Mas Riobaldo, que, entrado na velhice, continua a querer «decifrar as coisas que são importantes» (p. 134) – questionando a realidade do Mal e, sobretudo, de seu pacto com a serpente, para retomar um belo título de Mario Praz –, não terminará como Macbeth, mesmo se viver, sim, mil vezes sim!, é muito perigoso, segundo o refrão lancinante dessa imensa sinfonia que é Grande Sertão. Sinfonia que é urgente escutar de novo, e reler, como todo grande romance deve ser relido não uma ou duas vezes, mas várias vezes, e não apenas para saborear um pouco mais as sutilezas do texto ou compreender de que maneira o autor ocultou eruditamente o segredo de Diadorim ou como o homem se constitui, segundo reza o adágio, da soma de suas ações mas também de seus atos abortados, de acordo com a grande ideia que Henry James ilustrou genialmente em A fera na selva (4). Para além de tudo isso, será preciso reler Grande Sertão enquanto nos sobrar o alento desse «homem humano» (p. 623), tão efêmero quanto infinito.

Notas
* As citações de Grande Sertão: Veredas remetem à edição eletrônica do romance, disponível na internet, da Nova Aguillar (João Guimarães Rosa, Ficção completa em dois volumes, vol. II, 1994). A passagem da epígrafe está na página 599. O prefácio de Mario Vargas Llosa a que se referirá o autor da crítica é parte da edição francesa (Diadorim, éditions 10/18, coleção Domaine étranger, 1995, trad. de Maryvonne Lapouge-Pettorelli). Foi publicado em português na Folha de S.Paulo de 30/3/1991. [Nota do Tradutor].
(1) Alguns exemplos dessa dimensão milenarista: «que [neste mundo] não se pode ver a força carregando nas costas a justiça, e o alto poder existindo só para os braços da maior bondade» (p. 554). A vontade de poder de Riobaldo assume até acento messiânico, em que a recapitulação das coisas e dos seres tem valor simbólico de gesto noáquico, assim como de constituição do misterioso Resto evocado por certos textos proféticos do Antigo Testamento. Outra passagem no mínimo explícita: «Pois os próprios antigos não sabiam que um dia virá, quando a gente pode permanecer deitada em rede ou cama, e as enxadas saindo sozinhas para capinar roça, e as foices, para colherem por si, e o carro indo por sua lei buscar a colheita, e tudo, o que não é o homem, é sua, dele, obediência?» (p. 725).

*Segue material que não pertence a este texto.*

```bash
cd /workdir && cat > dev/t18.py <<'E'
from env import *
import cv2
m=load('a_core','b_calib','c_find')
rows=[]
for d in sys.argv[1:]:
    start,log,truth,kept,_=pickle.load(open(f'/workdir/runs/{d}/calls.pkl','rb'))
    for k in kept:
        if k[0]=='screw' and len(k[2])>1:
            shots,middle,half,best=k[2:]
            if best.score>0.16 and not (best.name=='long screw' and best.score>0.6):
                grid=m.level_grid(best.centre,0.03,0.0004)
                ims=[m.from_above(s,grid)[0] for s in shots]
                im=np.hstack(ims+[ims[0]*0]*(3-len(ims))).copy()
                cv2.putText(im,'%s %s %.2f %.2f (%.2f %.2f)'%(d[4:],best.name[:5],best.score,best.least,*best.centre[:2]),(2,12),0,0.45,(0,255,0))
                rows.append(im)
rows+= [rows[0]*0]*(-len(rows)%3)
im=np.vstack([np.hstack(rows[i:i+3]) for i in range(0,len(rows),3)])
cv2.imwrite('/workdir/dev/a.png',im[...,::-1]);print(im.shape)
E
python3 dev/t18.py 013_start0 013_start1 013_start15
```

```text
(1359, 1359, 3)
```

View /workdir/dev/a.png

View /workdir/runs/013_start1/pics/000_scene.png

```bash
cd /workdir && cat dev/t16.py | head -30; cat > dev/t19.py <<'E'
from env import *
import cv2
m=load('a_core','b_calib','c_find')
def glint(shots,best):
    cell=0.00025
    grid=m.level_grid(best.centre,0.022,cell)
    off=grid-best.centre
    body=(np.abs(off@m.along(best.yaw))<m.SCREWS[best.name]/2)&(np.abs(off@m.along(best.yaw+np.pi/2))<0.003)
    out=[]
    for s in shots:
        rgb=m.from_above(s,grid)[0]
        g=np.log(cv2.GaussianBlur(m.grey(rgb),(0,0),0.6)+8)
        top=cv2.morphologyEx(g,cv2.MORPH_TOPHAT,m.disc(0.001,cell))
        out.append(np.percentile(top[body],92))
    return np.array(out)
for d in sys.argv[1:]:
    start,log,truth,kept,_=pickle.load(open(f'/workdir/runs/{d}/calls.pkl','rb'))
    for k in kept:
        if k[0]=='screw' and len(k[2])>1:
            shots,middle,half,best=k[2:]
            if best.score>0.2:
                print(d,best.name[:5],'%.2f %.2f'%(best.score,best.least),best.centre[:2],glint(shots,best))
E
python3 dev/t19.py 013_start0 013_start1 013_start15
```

(2) Intercalação que tenta colar à complexidade da vida, inclusive às simples mudanças de humor do narrador, cuja arte continua a aprender graças à qualidade da atenção do seu interlocutor: «A lembrança da vida da gente se guarda em trechos diversos, cada um com seu signo e sentimento, uns com os outros acho que nem não misturam. Contar seguido, alinhavado, só mesmo sendo as coisas de rasa importância. De cada vivimento que eu real tive, de alegria forte ou pesar, cada vez daquela hoje vejo que eu era como se fosse diferente pessoa. Sucedido desgovernado. Assim eu acho, assim é que eu conto» (p. 132). É verdade que Riobaldo não conta «uma vida de sertanejo, seja se for jagunço, mas a matéria vertente» (p. 134).
(3) «Olhe: Deus come escondido, e o diabo sai por toda parte lambendo o prato...» (p. 71) Ou ainda: «O que não é Deus, é estado do demônio. Deus existe mesmo quando não há. Mas o demônio não precisa de existir para haver – a gente sabendo que ele não existe, aí é que ele toma conta de tudo» (p. 77).
(4) Como grande admirador de Browning, notemos que James apenas retomou um motivo constantemente evocado desde The Statue and the Bust, que o romancista brasileiro ilustra a seu turno, como todo escritor a braços com a matéria histórica: «Mas foi nesse lugar, no tempo dito, que meus destinos foram fechados. Será que tem um ponto certo, dele a gente não podendo mais voltar para trás?» (p. 406).